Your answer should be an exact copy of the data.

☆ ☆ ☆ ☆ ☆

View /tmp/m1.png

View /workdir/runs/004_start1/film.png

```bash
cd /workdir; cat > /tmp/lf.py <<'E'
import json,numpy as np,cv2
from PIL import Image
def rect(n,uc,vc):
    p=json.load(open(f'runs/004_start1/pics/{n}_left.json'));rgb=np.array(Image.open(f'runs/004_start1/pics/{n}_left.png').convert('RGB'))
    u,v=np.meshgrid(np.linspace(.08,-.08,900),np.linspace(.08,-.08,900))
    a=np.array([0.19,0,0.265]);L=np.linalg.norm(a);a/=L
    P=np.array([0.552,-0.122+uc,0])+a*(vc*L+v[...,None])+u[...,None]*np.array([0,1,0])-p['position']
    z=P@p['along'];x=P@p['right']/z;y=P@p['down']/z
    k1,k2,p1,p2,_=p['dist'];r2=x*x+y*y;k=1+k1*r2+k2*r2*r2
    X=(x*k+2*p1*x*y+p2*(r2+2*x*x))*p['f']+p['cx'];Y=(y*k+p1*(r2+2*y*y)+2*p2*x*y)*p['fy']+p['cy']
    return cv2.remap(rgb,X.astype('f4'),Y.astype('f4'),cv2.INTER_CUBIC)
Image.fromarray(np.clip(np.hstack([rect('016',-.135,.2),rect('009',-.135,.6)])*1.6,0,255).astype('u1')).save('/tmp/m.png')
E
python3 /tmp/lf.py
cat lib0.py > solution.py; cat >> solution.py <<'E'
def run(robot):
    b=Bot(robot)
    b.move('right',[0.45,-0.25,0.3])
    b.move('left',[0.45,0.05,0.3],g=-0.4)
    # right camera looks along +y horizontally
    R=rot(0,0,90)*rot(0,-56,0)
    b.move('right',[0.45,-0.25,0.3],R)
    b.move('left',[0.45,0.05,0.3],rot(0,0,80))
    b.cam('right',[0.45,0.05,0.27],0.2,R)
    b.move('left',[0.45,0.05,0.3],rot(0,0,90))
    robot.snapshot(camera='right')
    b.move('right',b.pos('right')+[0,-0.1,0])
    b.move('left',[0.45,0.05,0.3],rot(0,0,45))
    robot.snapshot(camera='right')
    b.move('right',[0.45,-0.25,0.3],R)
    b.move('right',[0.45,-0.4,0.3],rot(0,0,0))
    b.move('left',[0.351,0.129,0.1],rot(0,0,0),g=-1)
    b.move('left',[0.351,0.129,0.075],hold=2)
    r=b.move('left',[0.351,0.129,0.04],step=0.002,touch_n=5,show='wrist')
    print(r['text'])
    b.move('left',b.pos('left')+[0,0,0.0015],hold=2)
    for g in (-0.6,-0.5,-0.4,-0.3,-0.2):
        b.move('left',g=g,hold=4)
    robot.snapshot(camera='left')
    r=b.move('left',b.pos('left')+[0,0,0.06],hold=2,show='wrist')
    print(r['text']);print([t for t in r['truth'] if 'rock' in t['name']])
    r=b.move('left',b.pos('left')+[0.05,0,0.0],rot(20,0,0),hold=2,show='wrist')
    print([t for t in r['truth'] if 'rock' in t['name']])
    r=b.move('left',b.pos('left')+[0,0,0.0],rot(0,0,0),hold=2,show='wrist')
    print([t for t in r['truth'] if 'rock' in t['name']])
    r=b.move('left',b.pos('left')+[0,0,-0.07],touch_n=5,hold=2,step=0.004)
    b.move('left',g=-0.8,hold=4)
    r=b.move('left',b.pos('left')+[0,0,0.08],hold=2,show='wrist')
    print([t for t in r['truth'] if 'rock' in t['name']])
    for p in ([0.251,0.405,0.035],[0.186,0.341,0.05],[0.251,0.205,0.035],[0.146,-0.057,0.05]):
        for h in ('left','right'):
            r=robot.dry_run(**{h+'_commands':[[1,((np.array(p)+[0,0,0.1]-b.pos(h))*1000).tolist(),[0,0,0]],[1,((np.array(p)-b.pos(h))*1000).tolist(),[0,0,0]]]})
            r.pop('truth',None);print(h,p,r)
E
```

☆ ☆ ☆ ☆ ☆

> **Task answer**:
View /tmp/m1.png

View /workdir/runs/004_start1/film.png

```bash
cd /workdir; cat > /tmp/lf.py <<'E'
import json,numpy as np,cv2
from PIL import Image
def rect(n,uc,vc):
    p=json.load(open(f'runs/004_start1/pics/{n}_left.json'));rgb=np.array(Image.open(f'runs/004_start1/pics/{n}_left.png').convert('RGB'))
    u,v=np.meshgrid(np.linspace(.08,-.08,900),np.linspace(.08,-.08,900))
    a=np.array([0.19,0,0.265]);L=np.linalg.norm(a);a/=L
    P=np.array([0.552,-0.122+uc,0])+a*(vc*L+v[...,None])+u[...,None]*np.array([0,1,0])-p['position']
    z=P@p['along'];x=P@p['right']/z;y=P@p['down']/z
    k1,k2,p1,p2,_=p['dist'];r2=x*x+y*y;k=1+k1*r2+k2*r2*r2
    X=(x*k+2*p1*x*y+p2*(r2+2*x*x))*p['f']+p['cx'];Y=(y*k+p1*(r2+2*y*y)+2*p2*x*y)*p['fy']+p['cy']
    return cv2.remap(rgb,X.astype('f4'),Y.astype('f4'),cv2.INTER_CUBIC)
Image.fromarray(np.clip(np.hstack([rect('016',-.135,.2),rect('009',-.135,.6)])*1.6,0,255).astype('u1')).save('/tmp/m.png')
E
python3 /tmp/lf.py
cat lib0.py > solution.py; cat >> solution.py <<'E'
def run(robot):
    b=Bot(robot)
    b.move('right',[0.45,-0.25,0.3])
    b.move('left',[0.45,0.05,0.3],g=-0.4)
    # right camera looks along +y horizontally
    R=rot(0,0,90)*rot(0,-56,0)
    b.move('right',[0.45,-0.25,0.3],R)
    b.move('left',[0.45,0.05,0.3],rot(0,0,80))
    b.cam('right',[0.45,0.05,0.27],0.2,R)
    b.move('left',[0.45,0.05,0.3],rot(0,0,90))
    robot.snapshot(camera='right')
    b.move('right',b.pos('right')+[0,-0.1,0])
    b.move('left',[0.45,0.05,0.3],rot(0,0,45))
    robot.snapshot(camera='right')
    b.move('right',[0.45,-0.25,0.3],R)
    b.move('right',[0.45,-0.4,0.3],rot(0,0,0))
    b.move('left',[0.351,0.129,0.1],rot(0,0,0),g=-1)
    b.move('left',[0.351,0.129,0.075],hold=2)
    r=b.move('left',[0.351,0.129,0.04],step=0.002,touch_n=5,show='wrist')
    print(r['text'])
    b.move('left',b.pos('left')+[0,0,0.0015],hold=2)
    for g in (-0.6,-0.5,-0.4,-0.3,-0.2):
        b.move('left',g=g,hold=4)
    robot.snapshot(camera='left')
    r=b.move('left',b.pos('left')+[0,0,0.06],hold=2,show='wrist')
    print(r['text']);print([t for t in r['truth'] if 'rock' in t['name']])
    r=b.move('left',b.pos('left')+[0.05,0,0.0],rot(20,0,0),hold=2,show='wrist')
    print([t for t in r['truth'] if 'rock' in t['name']])
    r=b.move('left',b.pos('left')+[0,0,0.0],rot(0,0,0),hold=2,show='wrist')
    print([t for t in r['truth'] if 'rock' in t['name']])
    r=b.move('left',b.pos('left')+[0,0,-0.07],touch_n=5,hold=2,step=0.004)
    b.move('left',g=-0.8,hold=4)
    r=b.move('left',b.pos('left')+[0,0,0.08],hold=2,show='wrist')
    print([t for t in r['truth'] if 'rock' in t['name']])
    for p in ([0.251,0.405,0.035],[0.186,0.341,0.05],[0.251,0.205,0.035],[0.146,-0.057,0.05]):
        for h in ('left','right'):
            r=robot.dry_run(**{h+'_commands':[[1,((np.array(p)+[0,0,0.1]-b.pos(h))*1000).tolist(),[0,0,0]],[1,((np.array(p)-b.pos(h))*1000).tolist(),[0,0,0]]]})
            r.pop('truth',None);print(h,p,r)
E
```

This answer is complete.